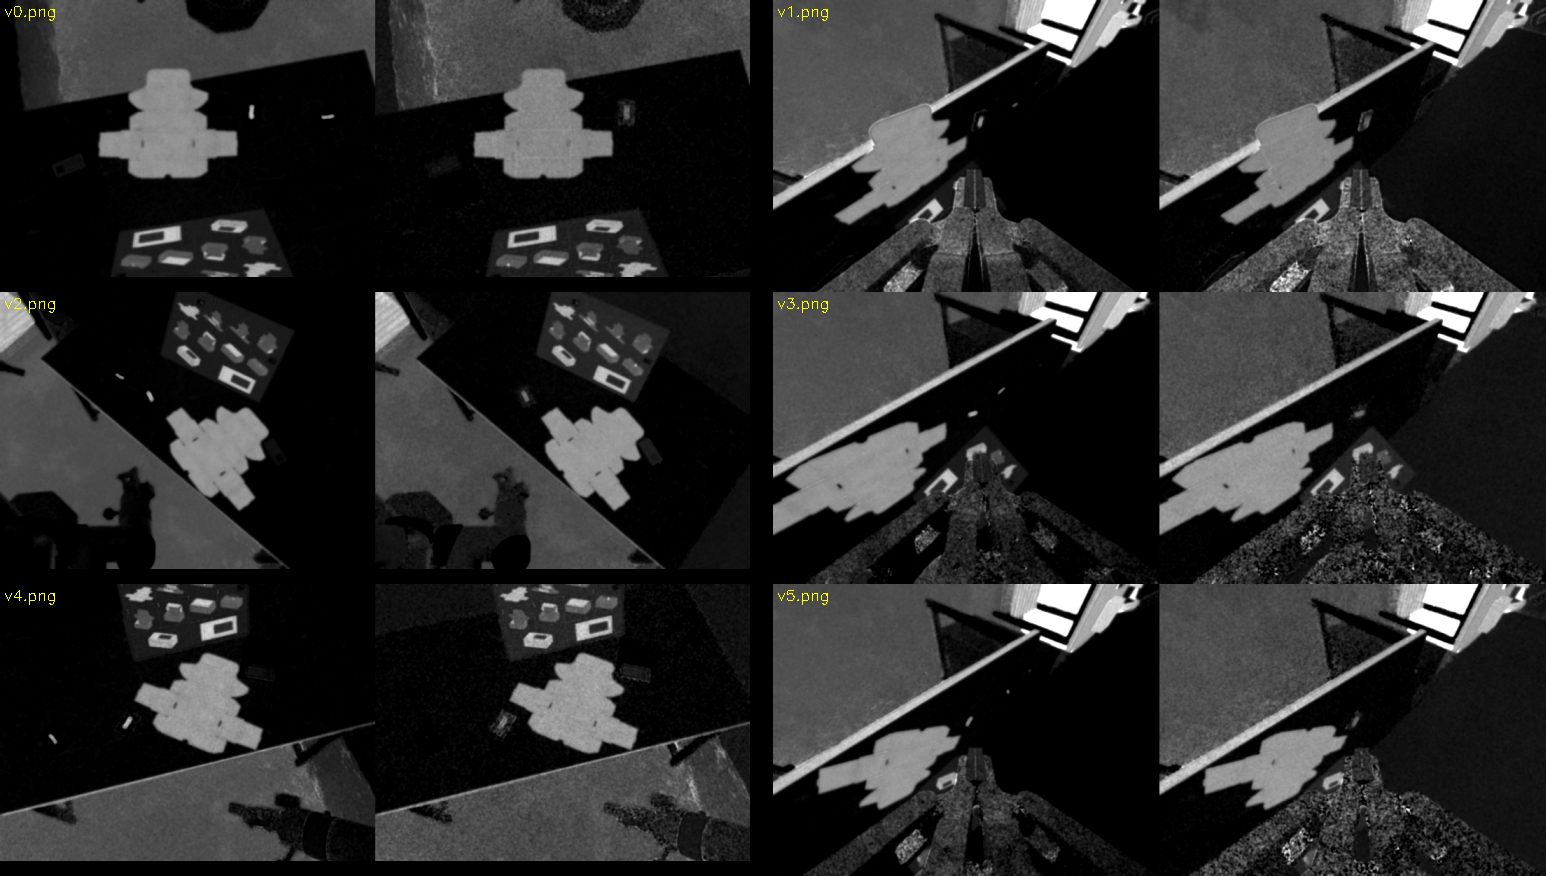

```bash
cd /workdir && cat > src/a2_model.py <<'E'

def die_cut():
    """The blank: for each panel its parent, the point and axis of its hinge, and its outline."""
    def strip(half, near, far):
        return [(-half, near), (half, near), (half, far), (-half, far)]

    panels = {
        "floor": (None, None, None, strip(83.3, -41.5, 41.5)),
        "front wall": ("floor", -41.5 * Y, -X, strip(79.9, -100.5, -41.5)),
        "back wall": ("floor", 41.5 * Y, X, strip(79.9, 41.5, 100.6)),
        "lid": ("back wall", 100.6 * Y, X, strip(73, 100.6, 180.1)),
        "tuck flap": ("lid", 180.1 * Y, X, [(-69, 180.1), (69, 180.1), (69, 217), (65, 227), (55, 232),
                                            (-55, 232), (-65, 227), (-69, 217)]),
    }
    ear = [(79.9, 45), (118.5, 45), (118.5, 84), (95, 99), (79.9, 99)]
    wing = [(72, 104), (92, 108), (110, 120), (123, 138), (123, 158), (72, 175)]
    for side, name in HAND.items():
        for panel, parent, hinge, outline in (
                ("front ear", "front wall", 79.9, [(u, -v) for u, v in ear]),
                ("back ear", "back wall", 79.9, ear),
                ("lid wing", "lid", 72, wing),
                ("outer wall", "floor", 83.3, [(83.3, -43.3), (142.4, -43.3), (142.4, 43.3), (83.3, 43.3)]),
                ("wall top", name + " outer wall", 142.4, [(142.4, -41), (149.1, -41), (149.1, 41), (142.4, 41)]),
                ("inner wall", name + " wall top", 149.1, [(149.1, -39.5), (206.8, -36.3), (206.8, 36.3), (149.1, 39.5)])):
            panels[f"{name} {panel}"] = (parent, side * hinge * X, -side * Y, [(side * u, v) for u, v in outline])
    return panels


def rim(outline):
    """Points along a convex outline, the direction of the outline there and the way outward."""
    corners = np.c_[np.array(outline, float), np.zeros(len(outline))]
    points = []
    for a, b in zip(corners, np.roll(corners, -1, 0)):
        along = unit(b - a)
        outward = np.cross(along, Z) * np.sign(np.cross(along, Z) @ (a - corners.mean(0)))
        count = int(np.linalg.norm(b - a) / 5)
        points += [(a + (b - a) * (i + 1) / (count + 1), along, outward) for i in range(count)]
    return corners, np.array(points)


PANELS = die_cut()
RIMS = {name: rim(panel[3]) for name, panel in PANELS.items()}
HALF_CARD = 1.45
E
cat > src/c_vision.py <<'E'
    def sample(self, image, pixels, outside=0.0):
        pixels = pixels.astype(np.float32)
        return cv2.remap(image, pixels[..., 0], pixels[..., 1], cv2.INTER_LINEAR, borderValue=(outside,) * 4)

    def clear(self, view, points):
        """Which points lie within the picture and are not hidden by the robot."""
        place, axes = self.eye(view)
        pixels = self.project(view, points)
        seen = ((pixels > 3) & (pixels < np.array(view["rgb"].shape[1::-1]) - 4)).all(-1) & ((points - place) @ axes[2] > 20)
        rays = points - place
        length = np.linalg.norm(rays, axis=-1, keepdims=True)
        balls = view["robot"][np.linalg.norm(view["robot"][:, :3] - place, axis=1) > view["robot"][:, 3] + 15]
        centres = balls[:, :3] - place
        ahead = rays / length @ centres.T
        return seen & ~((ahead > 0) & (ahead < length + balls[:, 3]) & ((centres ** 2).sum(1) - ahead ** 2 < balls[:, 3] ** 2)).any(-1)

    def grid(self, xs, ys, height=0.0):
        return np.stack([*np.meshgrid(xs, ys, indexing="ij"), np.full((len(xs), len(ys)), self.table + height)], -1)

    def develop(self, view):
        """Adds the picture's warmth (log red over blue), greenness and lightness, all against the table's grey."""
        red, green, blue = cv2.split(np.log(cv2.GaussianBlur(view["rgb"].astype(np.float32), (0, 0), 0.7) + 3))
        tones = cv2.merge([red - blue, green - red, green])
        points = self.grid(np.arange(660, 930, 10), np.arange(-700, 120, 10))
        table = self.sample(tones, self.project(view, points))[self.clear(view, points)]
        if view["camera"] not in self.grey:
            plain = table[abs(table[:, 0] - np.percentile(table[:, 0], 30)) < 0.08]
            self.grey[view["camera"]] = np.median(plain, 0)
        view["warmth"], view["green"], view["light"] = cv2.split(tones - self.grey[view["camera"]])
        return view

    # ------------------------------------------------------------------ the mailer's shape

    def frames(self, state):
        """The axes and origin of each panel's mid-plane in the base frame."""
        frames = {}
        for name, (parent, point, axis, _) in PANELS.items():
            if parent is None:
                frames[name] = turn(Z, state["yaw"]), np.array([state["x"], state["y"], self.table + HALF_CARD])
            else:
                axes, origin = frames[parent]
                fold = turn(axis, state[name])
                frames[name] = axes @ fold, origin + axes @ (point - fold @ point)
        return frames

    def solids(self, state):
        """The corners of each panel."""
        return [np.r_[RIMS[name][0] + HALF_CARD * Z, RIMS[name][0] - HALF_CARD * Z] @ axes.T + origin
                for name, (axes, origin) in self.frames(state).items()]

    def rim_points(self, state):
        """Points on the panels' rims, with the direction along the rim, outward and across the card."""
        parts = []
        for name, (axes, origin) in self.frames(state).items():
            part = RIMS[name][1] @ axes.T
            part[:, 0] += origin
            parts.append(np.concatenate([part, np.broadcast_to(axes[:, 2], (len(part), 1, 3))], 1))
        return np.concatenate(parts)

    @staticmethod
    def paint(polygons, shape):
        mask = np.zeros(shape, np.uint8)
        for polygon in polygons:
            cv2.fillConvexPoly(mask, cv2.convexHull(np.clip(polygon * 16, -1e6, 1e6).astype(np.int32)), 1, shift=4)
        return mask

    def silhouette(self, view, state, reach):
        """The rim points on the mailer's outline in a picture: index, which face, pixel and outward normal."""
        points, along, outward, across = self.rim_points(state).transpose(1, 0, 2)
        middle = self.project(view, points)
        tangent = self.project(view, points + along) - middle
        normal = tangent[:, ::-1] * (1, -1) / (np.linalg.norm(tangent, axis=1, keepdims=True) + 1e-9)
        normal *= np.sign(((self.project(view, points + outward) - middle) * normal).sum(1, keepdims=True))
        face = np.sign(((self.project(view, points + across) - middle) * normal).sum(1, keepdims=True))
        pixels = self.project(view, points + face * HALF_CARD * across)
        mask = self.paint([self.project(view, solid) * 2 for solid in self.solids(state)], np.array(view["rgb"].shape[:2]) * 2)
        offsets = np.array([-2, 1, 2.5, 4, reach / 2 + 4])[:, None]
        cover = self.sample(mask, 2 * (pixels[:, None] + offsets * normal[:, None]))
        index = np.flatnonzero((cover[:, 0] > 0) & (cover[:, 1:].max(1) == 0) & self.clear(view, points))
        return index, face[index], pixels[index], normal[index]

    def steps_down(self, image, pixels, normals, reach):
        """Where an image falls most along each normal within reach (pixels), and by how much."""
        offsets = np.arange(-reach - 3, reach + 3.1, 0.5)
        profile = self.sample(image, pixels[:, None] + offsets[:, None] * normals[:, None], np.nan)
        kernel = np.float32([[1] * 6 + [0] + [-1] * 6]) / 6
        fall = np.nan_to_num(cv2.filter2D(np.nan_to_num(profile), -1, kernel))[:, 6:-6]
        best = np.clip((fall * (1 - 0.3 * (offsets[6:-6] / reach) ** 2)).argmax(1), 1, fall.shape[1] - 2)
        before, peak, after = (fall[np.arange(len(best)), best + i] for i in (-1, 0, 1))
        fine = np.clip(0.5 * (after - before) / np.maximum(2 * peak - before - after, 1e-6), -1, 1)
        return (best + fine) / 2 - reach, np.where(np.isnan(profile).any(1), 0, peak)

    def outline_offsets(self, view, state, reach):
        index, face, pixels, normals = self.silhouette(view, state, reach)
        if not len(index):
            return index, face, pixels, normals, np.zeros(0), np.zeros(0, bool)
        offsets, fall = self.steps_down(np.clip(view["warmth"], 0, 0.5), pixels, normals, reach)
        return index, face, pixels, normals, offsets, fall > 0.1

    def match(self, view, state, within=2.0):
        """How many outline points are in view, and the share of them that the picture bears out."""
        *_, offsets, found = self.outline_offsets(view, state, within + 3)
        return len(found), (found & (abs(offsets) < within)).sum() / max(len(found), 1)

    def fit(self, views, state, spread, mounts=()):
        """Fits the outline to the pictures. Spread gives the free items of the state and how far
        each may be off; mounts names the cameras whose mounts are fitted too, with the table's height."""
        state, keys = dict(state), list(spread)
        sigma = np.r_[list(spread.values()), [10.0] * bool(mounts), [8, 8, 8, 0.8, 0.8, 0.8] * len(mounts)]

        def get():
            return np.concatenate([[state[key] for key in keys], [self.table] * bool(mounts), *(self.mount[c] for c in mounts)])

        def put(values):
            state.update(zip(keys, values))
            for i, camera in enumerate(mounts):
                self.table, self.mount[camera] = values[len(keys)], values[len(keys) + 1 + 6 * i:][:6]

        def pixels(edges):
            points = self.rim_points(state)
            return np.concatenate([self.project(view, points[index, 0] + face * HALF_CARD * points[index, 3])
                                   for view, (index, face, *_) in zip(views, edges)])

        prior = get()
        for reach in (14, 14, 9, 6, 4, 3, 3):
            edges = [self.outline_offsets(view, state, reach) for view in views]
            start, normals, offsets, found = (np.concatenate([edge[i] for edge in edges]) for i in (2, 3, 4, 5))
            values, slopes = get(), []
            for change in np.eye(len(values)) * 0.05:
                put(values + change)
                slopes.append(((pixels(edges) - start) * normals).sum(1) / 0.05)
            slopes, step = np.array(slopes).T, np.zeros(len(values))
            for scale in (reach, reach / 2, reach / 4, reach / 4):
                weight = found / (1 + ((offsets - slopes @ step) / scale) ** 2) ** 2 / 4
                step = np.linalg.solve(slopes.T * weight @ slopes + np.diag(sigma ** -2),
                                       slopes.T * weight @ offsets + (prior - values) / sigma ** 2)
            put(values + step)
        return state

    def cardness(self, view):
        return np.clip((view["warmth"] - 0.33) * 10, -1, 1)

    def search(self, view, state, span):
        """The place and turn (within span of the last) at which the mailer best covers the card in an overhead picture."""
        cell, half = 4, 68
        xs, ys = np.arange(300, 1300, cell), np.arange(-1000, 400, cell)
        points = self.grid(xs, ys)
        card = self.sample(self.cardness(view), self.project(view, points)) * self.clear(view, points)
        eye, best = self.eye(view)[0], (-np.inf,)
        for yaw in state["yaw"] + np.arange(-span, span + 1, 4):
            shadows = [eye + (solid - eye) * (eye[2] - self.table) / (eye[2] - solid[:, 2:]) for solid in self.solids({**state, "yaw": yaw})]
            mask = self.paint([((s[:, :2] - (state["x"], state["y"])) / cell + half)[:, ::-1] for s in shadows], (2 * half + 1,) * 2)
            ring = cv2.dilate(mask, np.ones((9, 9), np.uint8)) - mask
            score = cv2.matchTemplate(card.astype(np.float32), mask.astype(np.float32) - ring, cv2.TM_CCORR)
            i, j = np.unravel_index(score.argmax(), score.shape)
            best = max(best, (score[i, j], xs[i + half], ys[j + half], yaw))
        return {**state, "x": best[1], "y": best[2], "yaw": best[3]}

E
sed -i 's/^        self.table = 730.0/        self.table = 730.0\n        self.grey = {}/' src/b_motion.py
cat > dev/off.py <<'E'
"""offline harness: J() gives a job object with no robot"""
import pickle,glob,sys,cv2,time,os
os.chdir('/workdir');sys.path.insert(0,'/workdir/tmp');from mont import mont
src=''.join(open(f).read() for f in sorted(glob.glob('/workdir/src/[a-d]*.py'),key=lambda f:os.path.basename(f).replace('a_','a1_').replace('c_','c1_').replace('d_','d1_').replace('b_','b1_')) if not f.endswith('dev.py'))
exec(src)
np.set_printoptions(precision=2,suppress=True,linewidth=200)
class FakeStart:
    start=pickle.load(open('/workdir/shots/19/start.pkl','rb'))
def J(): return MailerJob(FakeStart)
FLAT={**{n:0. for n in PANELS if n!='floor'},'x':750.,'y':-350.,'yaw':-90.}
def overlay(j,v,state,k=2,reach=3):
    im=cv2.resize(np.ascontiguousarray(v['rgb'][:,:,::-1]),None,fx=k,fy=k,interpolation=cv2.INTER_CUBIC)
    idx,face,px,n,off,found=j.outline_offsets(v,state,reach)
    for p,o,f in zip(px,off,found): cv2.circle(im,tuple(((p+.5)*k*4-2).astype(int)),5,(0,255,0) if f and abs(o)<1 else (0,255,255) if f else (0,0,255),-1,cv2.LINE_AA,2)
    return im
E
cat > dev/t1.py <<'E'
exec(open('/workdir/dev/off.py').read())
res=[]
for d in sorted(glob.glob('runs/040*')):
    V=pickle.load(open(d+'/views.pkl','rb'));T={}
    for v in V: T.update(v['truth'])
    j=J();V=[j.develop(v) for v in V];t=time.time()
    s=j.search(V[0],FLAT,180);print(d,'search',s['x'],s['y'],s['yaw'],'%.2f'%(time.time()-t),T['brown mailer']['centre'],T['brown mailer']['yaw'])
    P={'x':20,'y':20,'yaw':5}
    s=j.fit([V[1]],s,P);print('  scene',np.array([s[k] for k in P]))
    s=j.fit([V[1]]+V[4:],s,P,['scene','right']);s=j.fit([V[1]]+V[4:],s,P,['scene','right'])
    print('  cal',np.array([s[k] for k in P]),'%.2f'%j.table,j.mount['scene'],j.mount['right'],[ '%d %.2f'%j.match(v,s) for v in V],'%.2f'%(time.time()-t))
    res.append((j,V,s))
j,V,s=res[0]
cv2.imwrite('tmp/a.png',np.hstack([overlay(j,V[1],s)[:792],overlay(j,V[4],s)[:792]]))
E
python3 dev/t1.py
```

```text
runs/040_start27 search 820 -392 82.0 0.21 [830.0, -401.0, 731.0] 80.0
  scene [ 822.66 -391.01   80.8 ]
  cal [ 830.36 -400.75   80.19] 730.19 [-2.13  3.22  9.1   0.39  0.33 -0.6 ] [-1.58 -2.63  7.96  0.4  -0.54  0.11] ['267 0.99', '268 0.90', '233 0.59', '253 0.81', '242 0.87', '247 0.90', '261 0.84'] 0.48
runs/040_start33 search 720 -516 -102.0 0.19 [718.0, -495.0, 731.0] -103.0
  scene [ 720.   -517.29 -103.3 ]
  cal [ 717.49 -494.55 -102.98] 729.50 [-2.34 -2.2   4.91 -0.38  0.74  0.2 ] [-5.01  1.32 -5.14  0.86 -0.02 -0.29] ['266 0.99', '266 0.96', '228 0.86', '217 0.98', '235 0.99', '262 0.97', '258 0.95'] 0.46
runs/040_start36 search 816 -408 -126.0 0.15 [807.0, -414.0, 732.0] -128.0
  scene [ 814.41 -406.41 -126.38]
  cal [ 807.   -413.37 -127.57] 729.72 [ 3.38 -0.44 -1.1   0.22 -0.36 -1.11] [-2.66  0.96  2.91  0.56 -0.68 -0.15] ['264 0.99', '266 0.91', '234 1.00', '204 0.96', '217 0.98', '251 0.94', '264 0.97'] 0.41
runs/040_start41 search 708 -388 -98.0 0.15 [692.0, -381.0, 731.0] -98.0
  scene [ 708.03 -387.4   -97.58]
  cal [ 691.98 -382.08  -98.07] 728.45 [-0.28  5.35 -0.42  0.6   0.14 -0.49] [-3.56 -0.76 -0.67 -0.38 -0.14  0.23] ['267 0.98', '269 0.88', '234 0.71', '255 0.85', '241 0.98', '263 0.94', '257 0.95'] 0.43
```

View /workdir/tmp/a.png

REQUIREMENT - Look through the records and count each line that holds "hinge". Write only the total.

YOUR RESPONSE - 3